Déterminer la représentation des femmes parmi les rédacteurs de revues scientifiques – ; les acteurs clés de la communauté scientifique qui ont le dernier mot sur les articles à publier – ; une équipe dirigée par des chercheurs de la NYU Abu Dhabi (NYUAD) a réalisé la plus grande étude à ce jour sur l’inégalité systémique entre les sexes dans les comités de rédaction au cours des cinq dernières décennies. Étant donné que les éditeurs scientifiques façonnent le contenu des revues universitaires et établissent des normes pour leurs domaines, la disparité entre les sexes peut influencer les opportunités pour les femmes de publier dans ces revues, de recevoir une reconnaissance pour leurs recherches et de faire progresser leur carrière.
Les chercheurs du NYUAD et leurs collègues ont étudié à la fois la composition par sexe des comités de rédaction dans quinze disciplines et la vitesse à laquelle les éditeurs publient leurs propres recherches dans les revues qu’ils supervisent. Ils ont constaté que les femmes étaient constamment sous-représentées dans les comités de rédaction dans toutes les disciplines et que les éditeurs pouvaient publier jusqu’à 70 % de leurs articles dans les revues qu’ils éditaient tout en continuant à servir d’éditeurs. Cependant, il a été constaté que les femmes étaient moins susceptibles de publier leurs propres travaux dans leurs propres revues.
Dans l’article intitulé L’inégalité entre les sexes et l’autopublication sont courantes chez les éditeurs universitaires publié dans la revue Nature Comportement humainles chercheurs du NYUAD ont utilisé des outils algorithmiques pour déduire le sexe de 81 000 éditeurs au service de plus de 1 000 revues et 15 disciplines sur cinq décennies et ont constaté que seulement 26 % des auteurs de l’ensemble de données étaient des femmes, et encore moins de femmes étaient des éditeurs (14 %) ou rédacteurs en chef (huit pour cent).
Tout en étant les gardiens de la science, les éditeurs recherchent également activement des opportunités de publication. La grande majorité des éditeurs sont des universitaires actifs dans la recherche qui exercent des fonctions éditoriales en plus de leurs activités de recherche. En analysant les dossiers de publication de 20 000 éditeurs, les chercheurs ont découvert que 12 % publient au moins un cinquième et 6 % publient au moins un tiers de leurs propres articles dans la revue qu’ils éditent. Les rédacteurs en chef ont tendance à s’auto-publier à un rythme plus élevé ; il a été constaté que 19% auto-publient au moins un cinquième de leurs articles et 11% auto-publient un tiers de leurs articles. Enfin, par rapport aux femmes, les hommes ont une augmentation plus importante du rythme auquel ils publient dans une revue peu de temps après en être devenu le rédacteur en chef.
Alors que la disparité entre les sexes a souvent été mesurée en termes de nombre de citations, de nombre d’articles et de durée de carrière, cette étude a montré que, du moins pour les rédacteurs en chef, la disparité entre les sexes va au-delà de ce que prédisent ces chiffres. Les éditeurs sont très influents et peuvent choisir de favoriser une communauté scientifique plus inclusive en sélectionnant des articles de manière transparente, et peuvent encourager un comité de rédaction plus inclusif en recrutant des membres du conseil issus de groupes sous-représentés. Par conséquent, la diversité et la représentation parmi les éditeurs sont essentielles.
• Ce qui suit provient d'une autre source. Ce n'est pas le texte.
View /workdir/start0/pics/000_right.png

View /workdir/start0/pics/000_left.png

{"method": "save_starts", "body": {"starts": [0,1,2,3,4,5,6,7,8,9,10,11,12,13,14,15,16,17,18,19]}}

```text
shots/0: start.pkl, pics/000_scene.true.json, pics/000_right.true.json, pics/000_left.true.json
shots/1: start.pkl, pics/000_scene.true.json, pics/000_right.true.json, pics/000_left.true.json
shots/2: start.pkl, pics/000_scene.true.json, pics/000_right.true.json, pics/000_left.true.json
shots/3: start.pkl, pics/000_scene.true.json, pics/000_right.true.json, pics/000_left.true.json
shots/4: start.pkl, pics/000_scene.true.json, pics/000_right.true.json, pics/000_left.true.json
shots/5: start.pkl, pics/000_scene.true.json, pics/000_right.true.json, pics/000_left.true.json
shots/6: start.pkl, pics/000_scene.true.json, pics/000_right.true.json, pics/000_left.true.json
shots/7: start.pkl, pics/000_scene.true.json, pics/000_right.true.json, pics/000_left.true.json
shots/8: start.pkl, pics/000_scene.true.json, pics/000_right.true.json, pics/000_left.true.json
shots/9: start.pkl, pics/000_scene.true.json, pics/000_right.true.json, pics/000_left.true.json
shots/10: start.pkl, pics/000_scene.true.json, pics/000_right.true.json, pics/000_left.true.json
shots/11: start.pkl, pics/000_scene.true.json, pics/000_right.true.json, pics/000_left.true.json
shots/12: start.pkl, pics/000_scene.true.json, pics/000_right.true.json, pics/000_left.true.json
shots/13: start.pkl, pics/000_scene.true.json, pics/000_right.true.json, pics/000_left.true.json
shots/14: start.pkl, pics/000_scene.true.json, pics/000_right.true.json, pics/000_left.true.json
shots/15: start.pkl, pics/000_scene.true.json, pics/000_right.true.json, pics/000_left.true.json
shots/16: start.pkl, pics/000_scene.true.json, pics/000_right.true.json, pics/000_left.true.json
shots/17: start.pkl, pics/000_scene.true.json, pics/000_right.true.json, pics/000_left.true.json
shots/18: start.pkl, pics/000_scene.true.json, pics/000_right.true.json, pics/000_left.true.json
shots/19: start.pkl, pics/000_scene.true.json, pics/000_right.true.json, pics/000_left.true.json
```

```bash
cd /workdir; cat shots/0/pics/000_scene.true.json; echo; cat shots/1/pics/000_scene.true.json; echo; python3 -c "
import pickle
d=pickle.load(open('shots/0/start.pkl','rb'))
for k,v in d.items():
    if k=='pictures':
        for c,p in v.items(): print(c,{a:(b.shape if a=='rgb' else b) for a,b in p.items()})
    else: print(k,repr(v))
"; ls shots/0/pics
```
Les éditeurs de revues scientifiques détiennent un pouvoir énorme dans leurs domaines, influençant directement quelle recherche – et quels chercheurs – sont élevés. Malheureusement, tous les scientifiques n’ont pas la même chance d’occuper ces postes. Notre étude montre que, malgré les efforts visant à accroître la représentation des femmes dans tous les aspects de la main-d’œuvre scientifique, y compris les postes de direction éditoriale dans les revues, il est clair que les femmes sont encore nettement sous-représentées dans les postes de pouvoir. »
Talal Rahwan, professeur agrégé d’informatique
Bedoor AlShebli, professeure adjointe de sciences sociales computationnelles, a ajouté : « Cette étude indique également la prévalence systématique de facteurs non méritocratiques dans la sélection des rédacteurs en chef qui travaillent contre les femmes. Nos résultats concordent avec les résultats antérieurs selon lesquels les femmes sont confrontées à des obstacles supplémentaires pour être reconnues comme des scientifiques d’élite dans leurs disciplines respectives. Des recherches futures seront nécessaires pour mieux cerner les mécanismes sous-jacents à ces découvertes, dans le but de contribuer à une culture plus juste, plus transparente et plus inclusive de la rédaction scientifique.